Ils dormirent longtemps et profondément. Non sans penser, au réveil, que jetés détrempés au fond de ce même esquif au gré des lames d’une tempête, la nuit aurait été beaucoup moins sereine.
Mais plusieurs détails les perturbèrent quand ils s’extirpèrent de leur repaire de survie océanique. D’abord, il était 10 heures et ils n’entendaient pas le moindre bruit, aucun signe de vie. Ensuite, ils s’étaient laissé enfermer dans une sorte de vaste enclave sans fenêtre ni lucarne et même si elle s’ouvrait sur une salle du musée, elle en était séparée par un grillage coulissant caché par un mur pour aller se souder dans celui d’en face et ces barreaux semblaient aussi solides que ceux d’une cellule de prison. Enfin, non seulement les naufragés du parquet auraient donné cher pour une tasse de café chaud, mais ils commençaient à avoir assez faim. Ils fouillèrent leurs cent mètres carrés d’espace bourré de maquettes, de tableaux, de vieux cordages, de grappins, d’objets en bois ou en cuivre, en fonte ou en bronze, mais ils ne trouvèrent aucun robinet d’eau et pas le moindre aliment à se mettre sous la dent, pas même un poisson congelé, une boîte de conserve ou un paquet de biscuits de mer.
Personne ne pénétra dans le bâtiment au cours de la journée. Pas un visiteur, pas un gardien, pas même un surveillant. Ils en arrivèrent à se dire que ce devait être le jour de la fermeture hebdomadaire. Mais le lendemain n’apporta aucun changement : toujours personne, aucun signe de vie, aucun bruit de pas.
Le surlendemain, ils n’eurent plus qu’une seule hantise : s’évader de leur cage et arriver jusqu’à une porte de sortie.

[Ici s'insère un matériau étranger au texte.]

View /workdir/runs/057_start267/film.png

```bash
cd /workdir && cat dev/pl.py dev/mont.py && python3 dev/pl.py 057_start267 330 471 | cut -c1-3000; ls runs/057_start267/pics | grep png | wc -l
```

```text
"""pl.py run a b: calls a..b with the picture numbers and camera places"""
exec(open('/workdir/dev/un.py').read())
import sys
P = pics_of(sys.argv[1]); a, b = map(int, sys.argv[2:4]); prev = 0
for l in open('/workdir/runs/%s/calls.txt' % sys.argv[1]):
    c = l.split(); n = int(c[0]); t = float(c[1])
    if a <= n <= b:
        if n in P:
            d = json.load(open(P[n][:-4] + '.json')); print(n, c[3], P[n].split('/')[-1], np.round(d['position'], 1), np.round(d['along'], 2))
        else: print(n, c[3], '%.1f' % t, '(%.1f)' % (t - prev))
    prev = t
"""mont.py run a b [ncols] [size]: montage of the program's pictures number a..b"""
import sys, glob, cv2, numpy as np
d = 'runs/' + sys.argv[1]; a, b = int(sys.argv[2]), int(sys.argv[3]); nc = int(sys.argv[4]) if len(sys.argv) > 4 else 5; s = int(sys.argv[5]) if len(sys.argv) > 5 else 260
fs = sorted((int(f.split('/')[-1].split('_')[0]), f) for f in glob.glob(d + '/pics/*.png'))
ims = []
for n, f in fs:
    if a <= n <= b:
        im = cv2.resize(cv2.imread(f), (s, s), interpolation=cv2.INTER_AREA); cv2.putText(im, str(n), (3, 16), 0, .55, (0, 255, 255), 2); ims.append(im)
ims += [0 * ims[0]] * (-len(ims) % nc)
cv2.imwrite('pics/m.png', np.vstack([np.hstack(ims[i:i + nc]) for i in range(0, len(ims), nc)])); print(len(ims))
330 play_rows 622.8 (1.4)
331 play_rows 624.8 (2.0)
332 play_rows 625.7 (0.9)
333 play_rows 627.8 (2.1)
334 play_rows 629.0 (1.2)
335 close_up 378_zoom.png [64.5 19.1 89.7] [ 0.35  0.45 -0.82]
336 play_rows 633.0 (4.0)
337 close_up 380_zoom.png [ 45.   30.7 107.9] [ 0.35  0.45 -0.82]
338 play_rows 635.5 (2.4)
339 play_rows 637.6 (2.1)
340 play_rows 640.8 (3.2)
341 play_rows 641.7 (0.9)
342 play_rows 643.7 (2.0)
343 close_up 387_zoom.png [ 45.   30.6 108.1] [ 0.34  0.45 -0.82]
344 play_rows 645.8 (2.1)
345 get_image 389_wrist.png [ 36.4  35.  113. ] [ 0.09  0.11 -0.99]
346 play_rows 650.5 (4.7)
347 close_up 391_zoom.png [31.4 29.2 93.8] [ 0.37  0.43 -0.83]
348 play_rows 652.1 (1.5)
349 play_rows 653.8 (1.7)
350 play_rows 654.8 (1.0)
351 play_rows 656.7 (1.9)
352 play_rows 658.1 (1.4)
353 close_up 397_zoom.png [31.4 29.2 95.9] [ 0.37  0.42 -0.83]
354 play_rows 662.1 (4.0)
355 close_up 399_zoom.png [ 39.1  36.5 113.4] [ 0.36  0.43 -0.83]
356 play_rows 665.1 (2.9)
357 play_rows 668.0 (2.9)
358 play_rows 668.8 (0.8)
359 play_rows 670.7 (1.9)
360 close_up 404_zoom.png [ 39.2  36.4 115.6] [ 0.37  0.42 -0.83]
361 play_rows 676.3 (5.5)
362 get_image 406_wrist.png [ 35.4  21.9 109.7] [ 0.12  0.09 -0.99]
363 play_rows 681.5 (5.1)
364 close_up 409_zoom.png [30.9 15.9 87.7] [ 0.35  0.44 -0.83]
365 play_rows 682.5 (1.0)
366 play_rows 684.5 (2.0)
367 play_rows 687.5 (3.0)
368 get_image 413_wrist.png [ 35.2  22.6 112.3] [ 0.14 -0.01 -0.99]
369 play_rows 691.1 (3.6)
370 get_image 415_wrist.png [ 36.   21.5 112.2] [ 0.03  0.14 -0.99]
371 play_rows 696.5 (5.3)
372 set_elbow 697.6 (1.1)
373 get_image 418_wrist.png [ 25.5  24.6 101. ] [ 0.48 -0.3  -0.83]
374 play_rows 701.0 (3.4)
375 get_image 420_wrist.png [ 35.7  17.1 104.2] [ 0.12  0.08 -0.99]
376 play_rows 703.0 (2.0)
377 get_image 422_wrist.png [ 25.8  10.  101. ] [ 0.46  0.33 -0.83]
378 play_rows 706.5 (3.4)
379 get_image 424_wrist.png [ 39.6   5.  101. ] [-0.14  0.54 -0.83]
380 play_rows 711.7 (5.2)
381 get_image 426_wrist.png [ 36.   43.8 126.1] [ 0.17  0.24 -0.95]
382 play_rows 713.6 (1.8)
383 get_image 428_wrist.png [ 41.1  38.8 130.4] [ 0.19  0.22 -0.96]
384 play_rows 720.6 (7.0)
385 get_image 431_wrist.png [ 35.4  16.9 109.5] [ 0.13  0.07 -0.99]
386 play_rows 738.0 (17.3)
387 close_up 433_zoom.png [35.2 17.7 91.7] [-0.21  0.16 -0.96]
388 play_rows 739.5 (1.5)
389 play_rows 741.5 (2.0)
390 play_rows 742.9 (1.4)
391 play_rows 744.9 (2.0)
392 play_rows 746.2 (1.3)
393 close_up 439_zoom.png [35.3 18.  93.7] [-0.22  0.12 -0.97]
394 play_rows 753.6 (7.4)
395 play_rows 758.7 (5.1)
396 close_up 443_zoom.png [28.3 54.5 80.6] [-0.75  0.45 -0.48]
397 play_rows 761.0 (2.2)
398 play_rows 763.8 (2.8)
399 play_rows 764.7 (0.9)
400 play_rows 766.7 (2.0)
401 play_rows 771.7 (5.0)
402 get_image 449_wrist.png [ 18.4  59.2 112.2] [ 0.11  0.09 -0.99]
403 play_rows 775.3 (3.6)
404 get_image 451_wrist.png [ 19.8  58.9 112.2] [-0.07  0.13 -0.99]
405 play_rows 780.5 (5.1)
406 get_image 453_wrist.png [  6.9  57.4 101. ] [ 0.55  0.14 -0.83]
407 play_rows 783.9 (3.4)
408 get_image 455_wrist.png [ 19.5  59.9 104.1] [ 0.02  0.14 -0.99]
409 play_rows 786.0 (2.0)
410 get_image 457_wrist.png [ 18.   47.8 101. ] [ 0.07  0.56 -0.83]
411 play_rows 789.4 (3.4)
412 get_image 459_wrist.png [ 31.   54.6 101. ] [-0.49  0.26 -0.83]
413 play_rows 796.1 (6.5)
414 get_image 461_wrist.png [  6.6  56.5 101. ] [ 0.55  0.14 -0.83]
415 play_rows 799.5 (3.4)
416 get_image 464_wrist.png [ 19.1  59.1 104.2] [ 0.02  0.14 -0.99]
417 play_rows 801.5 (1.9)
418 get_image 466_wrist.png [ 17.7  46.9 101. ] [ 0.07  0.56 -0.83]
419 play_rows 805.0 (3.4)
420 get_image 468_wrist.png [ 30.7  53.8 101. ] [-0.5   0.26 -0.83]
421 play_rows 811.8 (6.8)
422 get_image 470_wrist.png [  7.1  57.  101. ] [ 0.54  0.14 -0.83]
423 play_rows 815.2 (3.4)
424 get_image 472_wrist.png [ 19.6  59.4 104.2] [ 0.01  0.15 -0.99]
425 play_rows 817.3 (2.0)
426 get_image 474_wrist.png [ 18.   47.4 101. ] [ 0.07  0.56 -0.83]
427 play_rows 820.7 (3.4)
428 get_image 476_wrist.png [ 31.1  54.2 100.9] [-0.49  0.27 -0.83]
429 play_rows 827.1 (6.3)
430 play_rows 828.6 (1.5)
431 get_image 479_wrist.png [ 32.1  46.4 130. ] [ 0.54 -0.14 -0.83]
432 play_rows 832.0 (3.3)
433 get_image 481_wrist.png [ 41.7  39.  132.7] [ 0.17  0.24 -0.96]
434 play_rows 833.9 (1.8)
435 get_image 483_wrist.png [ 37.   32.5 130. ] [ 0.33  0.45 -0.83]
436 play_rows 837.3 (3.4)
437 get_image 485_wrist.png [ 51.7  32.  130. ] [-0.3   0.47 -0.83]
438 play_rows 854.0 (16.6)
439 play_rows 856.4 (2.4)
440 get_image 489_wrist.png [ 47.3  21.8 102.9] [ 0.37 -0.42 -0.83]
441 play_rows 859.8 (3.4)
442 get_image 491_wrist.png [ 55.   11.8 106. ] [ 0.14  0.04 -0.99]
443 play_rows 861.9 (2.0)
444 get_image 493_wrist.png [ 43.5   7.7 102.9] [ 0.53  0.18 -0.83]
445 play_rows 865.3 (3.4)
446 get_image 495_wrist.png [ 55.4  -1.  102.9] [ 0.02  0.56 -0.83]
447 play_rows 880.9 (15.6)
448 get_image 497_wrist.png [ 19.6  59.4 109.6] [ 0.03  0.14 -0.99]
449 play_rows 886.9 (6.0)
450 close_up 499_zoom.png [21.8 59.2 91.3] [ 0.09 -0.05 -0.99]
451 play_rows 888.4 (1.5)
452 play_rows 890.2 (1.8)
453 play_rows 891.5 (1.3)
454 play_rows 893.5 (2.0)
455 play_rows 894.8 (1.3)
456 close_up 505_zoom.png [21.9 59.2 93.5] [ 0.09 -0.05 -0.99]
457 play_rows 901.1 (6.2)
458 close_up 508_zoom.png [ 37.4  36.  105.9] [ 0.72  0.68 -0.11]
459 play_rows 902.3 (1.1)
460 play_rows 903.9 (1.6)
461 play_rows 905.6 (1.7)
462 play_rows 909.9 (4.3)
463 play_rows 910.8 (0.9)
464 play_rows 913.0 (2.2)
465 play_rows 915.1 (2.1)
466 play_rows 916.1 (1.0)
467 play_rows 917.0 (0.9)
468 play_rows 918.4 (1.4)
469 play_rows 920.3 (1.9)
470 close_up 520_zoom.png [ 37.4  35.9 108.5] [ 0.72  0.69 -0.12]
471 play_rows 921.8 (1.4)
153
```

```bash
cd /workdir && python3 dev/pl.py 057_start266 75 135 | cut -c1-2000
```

Mais ils s’acharnèrent en vain durant des heures pour tenter de débloquer le grillage d’acier qui ne pouvait s’ouvrir que de l’extérieur par un système électronique. Ils cherchèrent ensuite comment trouver quelques gouttes d’eau ou quoi grignoter. En vain. La faim, la soif finissaient par ronger leurs forces, les mener au seuil du délire. Et peu à peu, inexorablement, au gré des heures, la révolte bascula dans les dérèglements de la terreur, jusqu’au grand froid de la panique et au déraillement de la logique.
Logique si banale en dehors du lieu clos où ils croupissaient, tellement quotidienne. Depuis le soir où le couple s’était laissé enfermer dans ce mausolée nautique, les gardiens de musée s’étaient mis en grève après les traditionnels préavis. Les tractations traînaient en longueur, on n’arrivait pas à un accord.
La grève dura douze jours, très exactement.